From our perspective in the West, it’s difficult to imagine any government aggressively preventing a segment of its own society from having access to higher education. Yet the familiar slogan, “A mind is a terrible thing to waste,” calls to mind our own struggle to overcome prejudice in the U.S. The simple maxim created for the United Negro College Fund more than half a century ago has become part of our modern day sensibility, synonymous with equal opportunity and social justice. But in Iran, such ideas are derisively referred to as Westoxicated; part of the political cant leftover from the Islamic revolution disdaining the poisonous influence of Western democracies.

Iran’s fundamentalist mind-set punishes those who think differently. Journalists, artists and social activists are routinely imprisoned on exaggerated charges of blasphemy against Islam or abetting hostile governments.

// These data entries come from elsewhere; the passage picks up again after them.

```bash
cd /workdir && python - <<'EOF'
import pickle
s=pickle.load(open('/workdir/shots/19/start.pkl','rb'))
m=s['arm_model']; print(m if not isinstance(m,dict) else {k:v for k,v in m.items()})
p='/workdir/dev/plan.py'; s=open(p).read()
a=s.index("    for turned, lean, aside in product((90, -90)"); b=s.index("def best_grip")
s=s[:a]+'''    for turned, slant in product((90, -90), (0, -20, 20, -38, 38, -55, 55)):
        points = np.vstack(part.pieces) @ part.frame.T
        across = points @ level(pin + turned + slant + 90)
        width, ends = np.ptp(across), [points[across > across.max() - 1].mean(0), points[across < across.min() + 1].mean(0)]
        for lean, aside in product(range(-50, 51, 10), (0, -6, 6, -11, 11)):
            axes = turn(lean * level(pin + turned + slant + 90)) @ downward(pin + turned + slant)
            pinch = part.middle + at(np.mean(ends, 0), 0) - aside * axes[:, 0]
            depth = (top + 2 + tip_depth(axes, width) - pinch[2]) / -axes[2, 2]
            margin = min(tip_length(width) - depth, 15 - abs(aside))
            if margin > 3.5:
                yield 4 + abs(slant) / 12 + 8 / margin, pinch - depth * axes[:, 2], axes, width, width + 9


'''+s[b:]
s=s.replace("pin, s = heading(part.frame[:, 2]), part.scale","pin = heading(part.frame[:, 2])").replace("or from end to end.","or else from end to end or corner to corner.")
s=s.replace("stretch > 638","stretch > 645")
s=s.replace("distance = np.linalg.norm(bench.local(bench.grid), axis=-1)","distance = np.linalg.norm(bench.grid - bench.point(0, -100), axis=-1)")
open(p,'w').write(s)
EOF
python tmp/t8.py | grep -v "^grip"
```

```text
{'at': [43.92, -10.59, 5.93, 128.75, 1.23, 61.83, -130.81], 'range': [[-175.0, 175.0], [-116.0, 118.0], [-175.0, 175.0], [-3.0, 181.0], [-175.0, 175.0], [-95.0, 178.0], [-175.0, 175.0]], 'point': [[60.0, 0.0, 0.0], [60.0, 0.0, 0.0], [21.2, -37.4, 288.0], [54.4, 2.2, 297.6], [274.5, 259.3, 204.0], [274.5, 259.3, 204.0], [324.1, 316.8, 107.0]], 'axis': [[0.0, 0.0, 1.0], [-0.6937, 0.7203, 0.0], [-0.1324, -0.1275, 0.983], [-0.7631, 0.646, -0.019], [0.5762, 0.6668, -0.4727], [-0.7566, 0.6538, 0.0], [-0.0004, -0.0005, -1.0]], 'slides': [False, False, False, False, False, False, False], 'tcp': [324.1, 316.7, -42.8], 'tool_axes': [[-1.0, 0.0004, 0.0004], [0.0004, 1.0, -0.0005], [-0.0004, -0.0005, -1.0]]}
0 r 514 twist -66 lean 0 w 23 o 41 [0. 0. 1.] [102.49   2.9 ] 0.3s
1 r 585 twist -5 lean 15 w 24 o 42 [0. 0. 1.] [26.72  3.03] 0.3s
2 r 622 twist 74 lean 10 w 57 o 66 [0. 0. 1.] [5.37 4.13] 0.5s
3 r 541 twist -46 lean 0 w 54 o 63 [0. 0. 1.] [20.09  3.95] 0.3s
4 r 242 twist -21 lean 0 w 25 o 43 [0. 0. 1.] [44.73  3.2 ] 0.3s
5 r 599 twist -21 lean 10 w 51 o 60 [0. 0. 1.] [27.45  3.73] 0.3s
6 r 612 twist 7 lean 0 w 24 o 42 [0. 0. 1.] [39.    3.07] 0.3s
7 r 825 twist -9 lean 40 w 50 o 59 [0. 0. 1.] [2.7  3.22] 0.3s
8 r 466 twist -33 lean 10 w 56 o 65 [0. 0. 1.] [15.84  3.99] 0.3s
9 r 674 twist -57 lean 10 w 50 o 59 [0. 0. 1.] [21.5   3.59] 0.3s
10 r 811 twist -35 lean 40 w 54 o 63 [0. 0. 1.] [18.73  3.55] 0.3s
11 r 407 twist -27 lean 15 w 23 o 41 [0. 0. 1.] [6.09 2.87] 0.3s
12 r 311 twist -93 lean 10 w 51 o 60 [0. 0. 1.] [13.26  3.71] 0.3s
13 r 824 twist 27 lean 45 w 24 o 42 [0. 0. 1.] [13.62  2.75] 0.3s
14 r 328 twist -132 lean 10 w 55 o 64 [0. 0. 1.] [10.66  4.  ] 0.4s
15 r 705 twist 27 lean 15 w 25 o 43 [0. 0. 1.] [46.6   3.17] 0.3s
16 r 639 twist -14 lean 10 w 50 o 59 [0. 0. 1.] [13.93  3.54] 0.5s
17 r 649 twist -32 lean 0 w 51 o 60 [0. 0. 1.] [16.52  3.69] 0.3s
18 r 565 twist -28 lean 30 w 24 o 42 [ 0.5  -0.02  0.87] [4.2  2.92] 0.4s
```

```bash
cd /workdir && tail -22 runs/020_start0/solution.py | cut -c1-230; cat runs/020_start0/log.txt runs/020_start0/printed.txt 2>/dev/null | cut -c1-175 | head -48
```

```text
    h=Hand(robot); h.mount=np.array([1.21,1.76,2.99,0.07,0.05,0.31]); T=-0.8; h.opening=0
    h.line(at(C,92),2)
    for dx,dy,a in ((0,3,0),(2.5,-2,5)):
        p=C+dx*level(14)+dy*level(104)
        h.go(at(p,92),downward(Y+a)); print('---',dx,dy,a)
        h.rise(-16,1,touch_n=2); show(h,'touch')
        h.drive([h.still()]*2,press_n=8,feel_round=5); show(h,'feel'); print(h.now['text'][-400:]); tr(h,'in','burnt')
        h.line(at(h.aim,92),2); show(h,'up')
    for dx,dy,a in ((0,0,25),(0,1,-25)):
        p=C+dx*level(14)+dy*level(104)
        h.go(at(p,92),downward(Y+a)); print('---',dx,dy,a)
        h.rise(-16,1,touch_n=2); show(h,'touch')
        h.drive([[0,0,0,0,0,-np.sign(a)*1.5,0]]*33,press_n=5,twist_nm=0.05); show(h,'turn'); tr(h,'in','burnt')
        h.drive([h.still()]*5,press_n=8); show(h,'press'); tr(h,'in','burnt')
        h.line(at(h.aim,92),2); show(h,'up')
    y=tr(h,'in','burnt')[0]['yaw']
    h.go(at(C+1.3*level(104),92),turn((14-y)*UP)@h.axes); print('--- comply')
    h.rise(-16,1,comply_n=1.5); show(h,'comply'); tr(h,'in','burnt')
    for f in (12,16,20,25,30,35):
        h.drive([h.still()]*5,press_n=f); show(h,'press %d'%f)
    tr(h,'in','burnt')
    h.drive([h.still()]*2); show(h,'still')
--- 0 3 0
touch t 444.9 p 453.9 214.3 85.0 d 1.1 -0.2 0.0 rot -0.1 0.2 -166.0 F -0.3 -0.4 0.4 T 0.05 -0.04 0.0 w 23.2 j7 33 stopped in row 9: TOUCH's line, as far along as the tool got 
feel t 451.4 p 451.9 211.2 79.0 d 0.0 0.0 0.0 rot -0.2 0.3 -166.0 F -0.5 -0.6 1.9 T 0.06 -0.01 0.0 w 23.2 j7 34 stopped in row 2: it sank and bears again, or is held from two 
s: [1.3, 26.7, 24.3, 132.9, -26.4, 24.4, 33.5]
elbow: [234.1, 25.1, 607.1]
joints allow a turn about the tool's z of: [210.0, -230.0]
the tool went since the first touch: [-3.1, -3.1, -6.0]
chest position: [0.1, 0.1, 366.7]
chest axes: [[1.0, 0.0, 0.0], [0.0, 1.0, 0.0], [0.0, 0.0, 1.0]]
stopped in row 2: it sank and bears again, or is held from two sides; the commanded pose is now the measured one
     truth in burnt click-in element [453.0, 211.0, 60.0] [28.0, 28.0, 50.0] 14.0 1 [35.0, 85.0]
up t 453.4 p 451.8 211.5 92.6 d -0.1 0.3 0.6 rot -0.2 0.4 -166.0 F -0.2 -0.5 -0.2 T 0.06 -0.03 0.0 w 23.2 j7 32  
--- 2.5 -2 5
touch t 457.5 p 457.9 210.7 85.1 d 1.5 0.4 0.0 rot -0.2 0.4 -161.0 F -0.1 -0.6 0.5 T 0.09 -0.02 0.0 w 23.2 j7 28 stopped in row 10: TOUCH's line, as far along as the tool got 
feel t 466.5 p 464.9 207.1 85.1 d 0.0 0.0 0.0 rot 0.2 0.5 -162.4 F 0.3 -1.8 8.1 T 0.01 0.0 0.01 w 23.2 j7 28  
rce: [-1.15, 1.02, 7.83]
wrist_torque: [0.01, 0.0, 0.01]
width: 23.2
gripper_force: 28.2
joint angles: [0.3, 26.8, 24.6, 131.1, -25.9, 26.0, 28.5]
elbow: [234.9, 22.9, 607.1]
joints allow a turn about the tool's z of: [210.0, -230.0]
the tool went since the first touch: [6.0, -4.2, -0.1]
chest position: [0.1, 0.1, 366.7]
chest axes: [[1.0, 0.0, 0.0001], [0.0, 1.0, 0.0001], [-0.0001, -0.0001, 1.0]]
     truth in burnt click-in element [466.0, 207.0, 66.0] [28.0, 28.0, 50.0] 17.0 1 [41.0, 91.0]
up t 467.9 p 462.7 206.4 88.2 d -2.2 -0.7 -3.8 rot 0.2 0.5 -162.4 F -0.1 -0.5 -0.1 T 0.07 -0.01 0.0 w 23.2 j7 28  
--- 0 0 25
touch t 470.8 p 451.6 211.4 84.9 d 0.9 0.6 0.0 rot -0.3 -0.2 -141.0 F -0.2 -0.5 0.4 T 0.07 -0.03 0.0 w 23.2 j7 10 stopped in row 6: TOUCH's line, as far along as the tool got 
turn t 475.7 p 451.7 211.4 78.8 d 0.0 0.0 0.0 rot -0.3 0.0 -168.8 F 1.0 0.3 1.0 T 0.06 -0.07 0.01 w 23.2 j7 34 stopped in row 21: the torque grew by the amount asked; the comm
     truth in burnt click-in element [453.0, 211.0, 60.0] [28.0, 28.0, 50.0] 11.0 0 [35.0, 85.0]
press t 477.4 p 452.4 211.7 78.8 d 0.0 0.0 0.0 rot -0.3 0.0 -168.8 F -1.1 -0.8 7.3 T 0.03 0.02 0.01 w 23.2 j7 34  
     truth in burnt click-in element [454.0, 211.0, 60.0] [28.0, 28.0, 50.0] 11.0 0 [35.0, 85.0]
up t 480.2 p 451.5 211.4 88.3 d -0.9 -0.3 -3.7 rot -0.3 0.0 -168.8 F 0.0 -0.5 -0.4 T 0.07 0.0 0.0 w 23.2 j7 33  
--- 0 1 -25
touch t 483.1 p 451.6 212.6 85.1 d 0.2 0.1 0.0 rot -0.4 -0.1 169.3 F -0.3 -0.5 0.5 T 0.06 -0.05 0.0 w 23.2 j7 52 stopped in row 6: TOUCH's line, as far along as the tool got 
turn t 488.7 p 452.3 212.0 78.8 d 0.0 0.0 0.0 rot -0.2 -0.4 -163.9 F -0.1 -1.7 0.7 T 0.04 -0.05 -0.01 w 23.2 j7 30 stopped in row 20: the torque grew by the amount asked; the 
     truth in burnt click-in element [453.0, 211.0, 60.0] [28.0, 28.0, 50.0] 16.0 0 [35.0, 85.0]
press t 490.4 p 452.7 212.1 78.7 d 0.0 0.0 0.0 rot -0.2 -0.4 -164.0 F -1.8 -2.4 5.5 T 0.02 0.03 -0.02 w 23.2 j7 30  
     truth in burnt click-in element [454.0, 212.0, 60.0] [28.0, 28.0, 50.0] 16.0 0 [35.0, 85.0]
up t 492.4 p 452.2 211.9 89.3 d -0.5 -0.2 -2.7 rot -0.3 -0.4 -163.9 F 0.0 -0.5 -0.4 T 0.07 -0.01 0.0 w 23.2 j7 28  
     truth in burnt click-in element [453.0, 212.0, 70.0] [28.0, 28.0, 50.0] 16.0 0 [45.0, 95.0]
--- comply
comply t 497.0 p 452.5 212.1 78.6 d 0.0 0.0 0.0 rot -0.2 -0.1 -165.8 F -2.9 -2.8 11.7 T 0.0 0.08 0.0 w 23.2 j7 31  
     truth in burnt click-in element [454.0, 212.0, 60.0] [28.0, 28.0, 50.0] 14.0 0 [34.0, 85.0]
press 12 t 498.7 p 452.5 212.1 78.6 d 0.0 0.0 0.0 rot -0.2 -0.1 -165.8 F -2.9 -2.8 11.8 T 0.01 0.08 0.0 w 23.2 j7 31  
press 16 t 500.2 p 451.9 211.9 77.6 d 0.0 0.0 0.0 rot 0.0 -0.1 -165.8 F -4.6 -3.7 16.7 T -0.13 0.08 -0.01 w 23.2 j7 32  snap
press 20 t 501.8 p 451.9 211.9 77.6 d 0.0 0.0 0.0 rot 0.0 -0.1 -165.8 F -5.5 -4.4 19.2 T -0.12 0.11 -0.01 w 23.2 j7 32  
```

Baha’is face the same charges plus the loss of any government jobs they might hold or pensions they might be entitled to receive. Injustice reverberates when Baha’i students barred from attending state-run universities cannot get official certification for their BIHE course credits and graduate degrees. Until recently, it was impossible without such state certification to transfer BIHE credits to universities in the West for advanced study or translate degrees into job opportunities abroad.

In response, sympathetic educators in the West have made special efforts to ensure BIHE credits are recognized at universities outside of Iran including Yale, the Harvard Graduate School of Education, USC, Stanford Medical School, UC Berkeley, Columbia and a host of other institutions of higher learning in the US, Canada, the United Kingdom and elsewhere.

Roshan has come a long way from the secret Iranian classroom back in 2010. Today, she’s enrolled in the School of Architecture and Urban Design at UCLA, one of America’s premier research universities. Pegah is the first BIHE graduate ever to be accepted into the Master’s program at the cutting-edge school.

Asked about her educational experience with BIHE, Pegah pauses and then, choosing her words carefully, responds, “I’ve had to work harder than other students to get my degree. I’ve had to make sacrifices. But overcoming all the difficulties in Iran helped me to become an independent problem solver.” Explaining why she chose architecture as her field of study, she says, “Well, I believe in the power of spaces to create social change, and we need change.”

Education is the principal means by which nations prosper. But in the landscape of every society, personal fulfilment and collective transformation are areas that lie beyond mere economic growth. If access to an education is a basic human right, then everyone has a stake in how knowledge is generated, how it’s used and how it is shared with others. Pegah’s university experience has shaped her into the person she is today. Education has changed her and she, in turn, has become an agent of change.